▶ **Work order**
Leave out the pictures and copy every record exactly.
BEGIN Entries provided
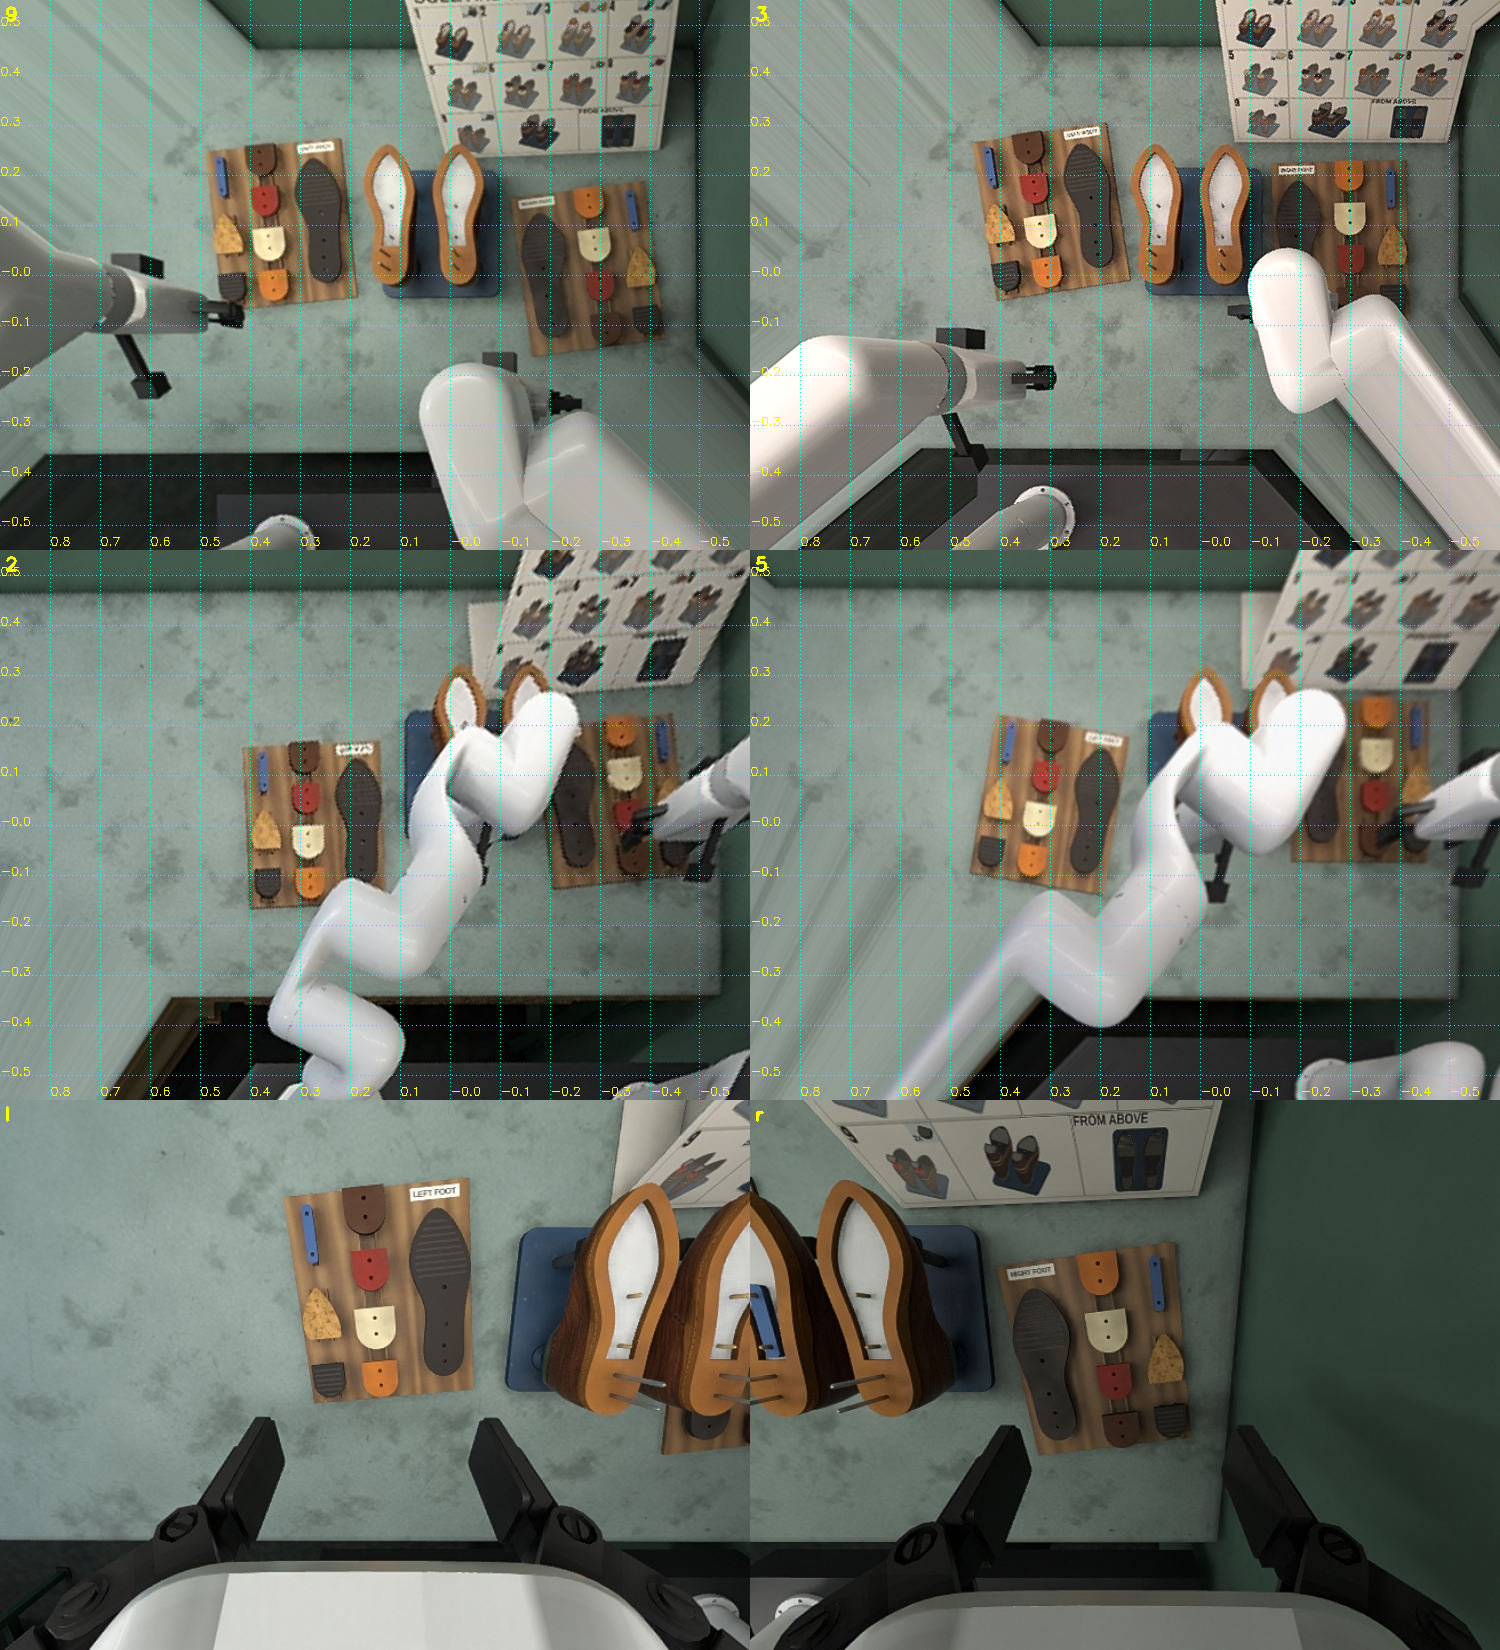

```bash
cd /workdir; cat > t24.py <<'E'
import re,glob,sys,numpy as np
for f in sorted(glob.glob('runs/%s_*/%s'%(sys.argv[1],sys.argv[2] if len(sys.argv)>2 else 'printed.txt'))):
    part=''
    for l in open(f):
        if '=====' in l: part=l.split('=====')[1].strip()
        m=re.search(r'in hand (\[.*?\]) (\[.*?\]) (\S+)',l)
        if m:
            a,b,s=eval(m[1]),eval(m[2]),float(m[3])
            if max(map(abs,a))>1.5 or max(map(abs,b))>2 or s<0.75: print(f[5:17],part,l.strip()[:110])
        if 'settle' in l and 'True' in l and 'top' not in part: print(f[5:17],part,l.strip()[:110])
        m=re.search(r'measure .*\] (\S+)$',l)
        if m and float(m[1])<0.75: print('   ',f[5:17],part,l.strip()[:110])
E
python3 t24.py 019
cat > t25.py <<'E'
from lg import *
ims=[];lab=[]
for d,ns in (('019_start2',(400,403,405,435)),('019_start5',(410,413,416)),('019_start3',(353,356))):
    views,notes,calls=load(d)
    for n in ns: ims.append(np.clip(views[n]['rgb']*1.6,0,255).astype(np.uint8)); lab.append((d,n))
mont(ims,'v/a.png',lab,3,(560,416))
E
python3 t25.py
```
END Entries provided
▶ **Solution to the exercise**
```bash
cd /workdir; cat > t24.py <<'E'
import re,glob,sys,numpy as np
for f in sorted(glob.glob('runs/%s_*/%s'%(sys.argv[1],sys.argv[2] if len(sys.argv)>2 else 'printed.txt'))):
    part=''
    for l in open(f):
        if '=====' in l: part=l.split('=====')[1].strip()
        m=re.search(r'in hand (\[.*?\]) (\[.*?\]) (\S+)',l)
        if m:
            a,b,s=eval(m[1]),eval(m[2]),float(m[3])
            if max(map(abs,a))>1.5 or max(map(abs,b))>2 or s<0.75: print(f[5:17],part,l.strip()[:110])
        if 'settle' in l and 'True' in l and 'top' not in part: print(f[5:17],part,l.strip()[:110])
        m=re.search(r'measure .*\] (\S+)$',l)
        if m and float(m[1])<0.75: print('   ',f[5:17],part,l.strip()[:110])
E
python3 t24.py 019
cat > t25.py <<'E'
from lg import *
ims=[];lab=[]
for d,ns in (('019_start2',(400,403,405,435)),('019_start5',(410,413,416)),('019_start3',(353,356))):
    views,notes,calls=load(d)
    for n in ns: ims.append(np.clip(views[n]['rgb']*1.6,0,255).astype(np.uint8)); lab.append((d,n))
mont(ims,'v/a.png',lab,3,(560,416))
E
python3 t25.py
```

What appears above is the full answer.